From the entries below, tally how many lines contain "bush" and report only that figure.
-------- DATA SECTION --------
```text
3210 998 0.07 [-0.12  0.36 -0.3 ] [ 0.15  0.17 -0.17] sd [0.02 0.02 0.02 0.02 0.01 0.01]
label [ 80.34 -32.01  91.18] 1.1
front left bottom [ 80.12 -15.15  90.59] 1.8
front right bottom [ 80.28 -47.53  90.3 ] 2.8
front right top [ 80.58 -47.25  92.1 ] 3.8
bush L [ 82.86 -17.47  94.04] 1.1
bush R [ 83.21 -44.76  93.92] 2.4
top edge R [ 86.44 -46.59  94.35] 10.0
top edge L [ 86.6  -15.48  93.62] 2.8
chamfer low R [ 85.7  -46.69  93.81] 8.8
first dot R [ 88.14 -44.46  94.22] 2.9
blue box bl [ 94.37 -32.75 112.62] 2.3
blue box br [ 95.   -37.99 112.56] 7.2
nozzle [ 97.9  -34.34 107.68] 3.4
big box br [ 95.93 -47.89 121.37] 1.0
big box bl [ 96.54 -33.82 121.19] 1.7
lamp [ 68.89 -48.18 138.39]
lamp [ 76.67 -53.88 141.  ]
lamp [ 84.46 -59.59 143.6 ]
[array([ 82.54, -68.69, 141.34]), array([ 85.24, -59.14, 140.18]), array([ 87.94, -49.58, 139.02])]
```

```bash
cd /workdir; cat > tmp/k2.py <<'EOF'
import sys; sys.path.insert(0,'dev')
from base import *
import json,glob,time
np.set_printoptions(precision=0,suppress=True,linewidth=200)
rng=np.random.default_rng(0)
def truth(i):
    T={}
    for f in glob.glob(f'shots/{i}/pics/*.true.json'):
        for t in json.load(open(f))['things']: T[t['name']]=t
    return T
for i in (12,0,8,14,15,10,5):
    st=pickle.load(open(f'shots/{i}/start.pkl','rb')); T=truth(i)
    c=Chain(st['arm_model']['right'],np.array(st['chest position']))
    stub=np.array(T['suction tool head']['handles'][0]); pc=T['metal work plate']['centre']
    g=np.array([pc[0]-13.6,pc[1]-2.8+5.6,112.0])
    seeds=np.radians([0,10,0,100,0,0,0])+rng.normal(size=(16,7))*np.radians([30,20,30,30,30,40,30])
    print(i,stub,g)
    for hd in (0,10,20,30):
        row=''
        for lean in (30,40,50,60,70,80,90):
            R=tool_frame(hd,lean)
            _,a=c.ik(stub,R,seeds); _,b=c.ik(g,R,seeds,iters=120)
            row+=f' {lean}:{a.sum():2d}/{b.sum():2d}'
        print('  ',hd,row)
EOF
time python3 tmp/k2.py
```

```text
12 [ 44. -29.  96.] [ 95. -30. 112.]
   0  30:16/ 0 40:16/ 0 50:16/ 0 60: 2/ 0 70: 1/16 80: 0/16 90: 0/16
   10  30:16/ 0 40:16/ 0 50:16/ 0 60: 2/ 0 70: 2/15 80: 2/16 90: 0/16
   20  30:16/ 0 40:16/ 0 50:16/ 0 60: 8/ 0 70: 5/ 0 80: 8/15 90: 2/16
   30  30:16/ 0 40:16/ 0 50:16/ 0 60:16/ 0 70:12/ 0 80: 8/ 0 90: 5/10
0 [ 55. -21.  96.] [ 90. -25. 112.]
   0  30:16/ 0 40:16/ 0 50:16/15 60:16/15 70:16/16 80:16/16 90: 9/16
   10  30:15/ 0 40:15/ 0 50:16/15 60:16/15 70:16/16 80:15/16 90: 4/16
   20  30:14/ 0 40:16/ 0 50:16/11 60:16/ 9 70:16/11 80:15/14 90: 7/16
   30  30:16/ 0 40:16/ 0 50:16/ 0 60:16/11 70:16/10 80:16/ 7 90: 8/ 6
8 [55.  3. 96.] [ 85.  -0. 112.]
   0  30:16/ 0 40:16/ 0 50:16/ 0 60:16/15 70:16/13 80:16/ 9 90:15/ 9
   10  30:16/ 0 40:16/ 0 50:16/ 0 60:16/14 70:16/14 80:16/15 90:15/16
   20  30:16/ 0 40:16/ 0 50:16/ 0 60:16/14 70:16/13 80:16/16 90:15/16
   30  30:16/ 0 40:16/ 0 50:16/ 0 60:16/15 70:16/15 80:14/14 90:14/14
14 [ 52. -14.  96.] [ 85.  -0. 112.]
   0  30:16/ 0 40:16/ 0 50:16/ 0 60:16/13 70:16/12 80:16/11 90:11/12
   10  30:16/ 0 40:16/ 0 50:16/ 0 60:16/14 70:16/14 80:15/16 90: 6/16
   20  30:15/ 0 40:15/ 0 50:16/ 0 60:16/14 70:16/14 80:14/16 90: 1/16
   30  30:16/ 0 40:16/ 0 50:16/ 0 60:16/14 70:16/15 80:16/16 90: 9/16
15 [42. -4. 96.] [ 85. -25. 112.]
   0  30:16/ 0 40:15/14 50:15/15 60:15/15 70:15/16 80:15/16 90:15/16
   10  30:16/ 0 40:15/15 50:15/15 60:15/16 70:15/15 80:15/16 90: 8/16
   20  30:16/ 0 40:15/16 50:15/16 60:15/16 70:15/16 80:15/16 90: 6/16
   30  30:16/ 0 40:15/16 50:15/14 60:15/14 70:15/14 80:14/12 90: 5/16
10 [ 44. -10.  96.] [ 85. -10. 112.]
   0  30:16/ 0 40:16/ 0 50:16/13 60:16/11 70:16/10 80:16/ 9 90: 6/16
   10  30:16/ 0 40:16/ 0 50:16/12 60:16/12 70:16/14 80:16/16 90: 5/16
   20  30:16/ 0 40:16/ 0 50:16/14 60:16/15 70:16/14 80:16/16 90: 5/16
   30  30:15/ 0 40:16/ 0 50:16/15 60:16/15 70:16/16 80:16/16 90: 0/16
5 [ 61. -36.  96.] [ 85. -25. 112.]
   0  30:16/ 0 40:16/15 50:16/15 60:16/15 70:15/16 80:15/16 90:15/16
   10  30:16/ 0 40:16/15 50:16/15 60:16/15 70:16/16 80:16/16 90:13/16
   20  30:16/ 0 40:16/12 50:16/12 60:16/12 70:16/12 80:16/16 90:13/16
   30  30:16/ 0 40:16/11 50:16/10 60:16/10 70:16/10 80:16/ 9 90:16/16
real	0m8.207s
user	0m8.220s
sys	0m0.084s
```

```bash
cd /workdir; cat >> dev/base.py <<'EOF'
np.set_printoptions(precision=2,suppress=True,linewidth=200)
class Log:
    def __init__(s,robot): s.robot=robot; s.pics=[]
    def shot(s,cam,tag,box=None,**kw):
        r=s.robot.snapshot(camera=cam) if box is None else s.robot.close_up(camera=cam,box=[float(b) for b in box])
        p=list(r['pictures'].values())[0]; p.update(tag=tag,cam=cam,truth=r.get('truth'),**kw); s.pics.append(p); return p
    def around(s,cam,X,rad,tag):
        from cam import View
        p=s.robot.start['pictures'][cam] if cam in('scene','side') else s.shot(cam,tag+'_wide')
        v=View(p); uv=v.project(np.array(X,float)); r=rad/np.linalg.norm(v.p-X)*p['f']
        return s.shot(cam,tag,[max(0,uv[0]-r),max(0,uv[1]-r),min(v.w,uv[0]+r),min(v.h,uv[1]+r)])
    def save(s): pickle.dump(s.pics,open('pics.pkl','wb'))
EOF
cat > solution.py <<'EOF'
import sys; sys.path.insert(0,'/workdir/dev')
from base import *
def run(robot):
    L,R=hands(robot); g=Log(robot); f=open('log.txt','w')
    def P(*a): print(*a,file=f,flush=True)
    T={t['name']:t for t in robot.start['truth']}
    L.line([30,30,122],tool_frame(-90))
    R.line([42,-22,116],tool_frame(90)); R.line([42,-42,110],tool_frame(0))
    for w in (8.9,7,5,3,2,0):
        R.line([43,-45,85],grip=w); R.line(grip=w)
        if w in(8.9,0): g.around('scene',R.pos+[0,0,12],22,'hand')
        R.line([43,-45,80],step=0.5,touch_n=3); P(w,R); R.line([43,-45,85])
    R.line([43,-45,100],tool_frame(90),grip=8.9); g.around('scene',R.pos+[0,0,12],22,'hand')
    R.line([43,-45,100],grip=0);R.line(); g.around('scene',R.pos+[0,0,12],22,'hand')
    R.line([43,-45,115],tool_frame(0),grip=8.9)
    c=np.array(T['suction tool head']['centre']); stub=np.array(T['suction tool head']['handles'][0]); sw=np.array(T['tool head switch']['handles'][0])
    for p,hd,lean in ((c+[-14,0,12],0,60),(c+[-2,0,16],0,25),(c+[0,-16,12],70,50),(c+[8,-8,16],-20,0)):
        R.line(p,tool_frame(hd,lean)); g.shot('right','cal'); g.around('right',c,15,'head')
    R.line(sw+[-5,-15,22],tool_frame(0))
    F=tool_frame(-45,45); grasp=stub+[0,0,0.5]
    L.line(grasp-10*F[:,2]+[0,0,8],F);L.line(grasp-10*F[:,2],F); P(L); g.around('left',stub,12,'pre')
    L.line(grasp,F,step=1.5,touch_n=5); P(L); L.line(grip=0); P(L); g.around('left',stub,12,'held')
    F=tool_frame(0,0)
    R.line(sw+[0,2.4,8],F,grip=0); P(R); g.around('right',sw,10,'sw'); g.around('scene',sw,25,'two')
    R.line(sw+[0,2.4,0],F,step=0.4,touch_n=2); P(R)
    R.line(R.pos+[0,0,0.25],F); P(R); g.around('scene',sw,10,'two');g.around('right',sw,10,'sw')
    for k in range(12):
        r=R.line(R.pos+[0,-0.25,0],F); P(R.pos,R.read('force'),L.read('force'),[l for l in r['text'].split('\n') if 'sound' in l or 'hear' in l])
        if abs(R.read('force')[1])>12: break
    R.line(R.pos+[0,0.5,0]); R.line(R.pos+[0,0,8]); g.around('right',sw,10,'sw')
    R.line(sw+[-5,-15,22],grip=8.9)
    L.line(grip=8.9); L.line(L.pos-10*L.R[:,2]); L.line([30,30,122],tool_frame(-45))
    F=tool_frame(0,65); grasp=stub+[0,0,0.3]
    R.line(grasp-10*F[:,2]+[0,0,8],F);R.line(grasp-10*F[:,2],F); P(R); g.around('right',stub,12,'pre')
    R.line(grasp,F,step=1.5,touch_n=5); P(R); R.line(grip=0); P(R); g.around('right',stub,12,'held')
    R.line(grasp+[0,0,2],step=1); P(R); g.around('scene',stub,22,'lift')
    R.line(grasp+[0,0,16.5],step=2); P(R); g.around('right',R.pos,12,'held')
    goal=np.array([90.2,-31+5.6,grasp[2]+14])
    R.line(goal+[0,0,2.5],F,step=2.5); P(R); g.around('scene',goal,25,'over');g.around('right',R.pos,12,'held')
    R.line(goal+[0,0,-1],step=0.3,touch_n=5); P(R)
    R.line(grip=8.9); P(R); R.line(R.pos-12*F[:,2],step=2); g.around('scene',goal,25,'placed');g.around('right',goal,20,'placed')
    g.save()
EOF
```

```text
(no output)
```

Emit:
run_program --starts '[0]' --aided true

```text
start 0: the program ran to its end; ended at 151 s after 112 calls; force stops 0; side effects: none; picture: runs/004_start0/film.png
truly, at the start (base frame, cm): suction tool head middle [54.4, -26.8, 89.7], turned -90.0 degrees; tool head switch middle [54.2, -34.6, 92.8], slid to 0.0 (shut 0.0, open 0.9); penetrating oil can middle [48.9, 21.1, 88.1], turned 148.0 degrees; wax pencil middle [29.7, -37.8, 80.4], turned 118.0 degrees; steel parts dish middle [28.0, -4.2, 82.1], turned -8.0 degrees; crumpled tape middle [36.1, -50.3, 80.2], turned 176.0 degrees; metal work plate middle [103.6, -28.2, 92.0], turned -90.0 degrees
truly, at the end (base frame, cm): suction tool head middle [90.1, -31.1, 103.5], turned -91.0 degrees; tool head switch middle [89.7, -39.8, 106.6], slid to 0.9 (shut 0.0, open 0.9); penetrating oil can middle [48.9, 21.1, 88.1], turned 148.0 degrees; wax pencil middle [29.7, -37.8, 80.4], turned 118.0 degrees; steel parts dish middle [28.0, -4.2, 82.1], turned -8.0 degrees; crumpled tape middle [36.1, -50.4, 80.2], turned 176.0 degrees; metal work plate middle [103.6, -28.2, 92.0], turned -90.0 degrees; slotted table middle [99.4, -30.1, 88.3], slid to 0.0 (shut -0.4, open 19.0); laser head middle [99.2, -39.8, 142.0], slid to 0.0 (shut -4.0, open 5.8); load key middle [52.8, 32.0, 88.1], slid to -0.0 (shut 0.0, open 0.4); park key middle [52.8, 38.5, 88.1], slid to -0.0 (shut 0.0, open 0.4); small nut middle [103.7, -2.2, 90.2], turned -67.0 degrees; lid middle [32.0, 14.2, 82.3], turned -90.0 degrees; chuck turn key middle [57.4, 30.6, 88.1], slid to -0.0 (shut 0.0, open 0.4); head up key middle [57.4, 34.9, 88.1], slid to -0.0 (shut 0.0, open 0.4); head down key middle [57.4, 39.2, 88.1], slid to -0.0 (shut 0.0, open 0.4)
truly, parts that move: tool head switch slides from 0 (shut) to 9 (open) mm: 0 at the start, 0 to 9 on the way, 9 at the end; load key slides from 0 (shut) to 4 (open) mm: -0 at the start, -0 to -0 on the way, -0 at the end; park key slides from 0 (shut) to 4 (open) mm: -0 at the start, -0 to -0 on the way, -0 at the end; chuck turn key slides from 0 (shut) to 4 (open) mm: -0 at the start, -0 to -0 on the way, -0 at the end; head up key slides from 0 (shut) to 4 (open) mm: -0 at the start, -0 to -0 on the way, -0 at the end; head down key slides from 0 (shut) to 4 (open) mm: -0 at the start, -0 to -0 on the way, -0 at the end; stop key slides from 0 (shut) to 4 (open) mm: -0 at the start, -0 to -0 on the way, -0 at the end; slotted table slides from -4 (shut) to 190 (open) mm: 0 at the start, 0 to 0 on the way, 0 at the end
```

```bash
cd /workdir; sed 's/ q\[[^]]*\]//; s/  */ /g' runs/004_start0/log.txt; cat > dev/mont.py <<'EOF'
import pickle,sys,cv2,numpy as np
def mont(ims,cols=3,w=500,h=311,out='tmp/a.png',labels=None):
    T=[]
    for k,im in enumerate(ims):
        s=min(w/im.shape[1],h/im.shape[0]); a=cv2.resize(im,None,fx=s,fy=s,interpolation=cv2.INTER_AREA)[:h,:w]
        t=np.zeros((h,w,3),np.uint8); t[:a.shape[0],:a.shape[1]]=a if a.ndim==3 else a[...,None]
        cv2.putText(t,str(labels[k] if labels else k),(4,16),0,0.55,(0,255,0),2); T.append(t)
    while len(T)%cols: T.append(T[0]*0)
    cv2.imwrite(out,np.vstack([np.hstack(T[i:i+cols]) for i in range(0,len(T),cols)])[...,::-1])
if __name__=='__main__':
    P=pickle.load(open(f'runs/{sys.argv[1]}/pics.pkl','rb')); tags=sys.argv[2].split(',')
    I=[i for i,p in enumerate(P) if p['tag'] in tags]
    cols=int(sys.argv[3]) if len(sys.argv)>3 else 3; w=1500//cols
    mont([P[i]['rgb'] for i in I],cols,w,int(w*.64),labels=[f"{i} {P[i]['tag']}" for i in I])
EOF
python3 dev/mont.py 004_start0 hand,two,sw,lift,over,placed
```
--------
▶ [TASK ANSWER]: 2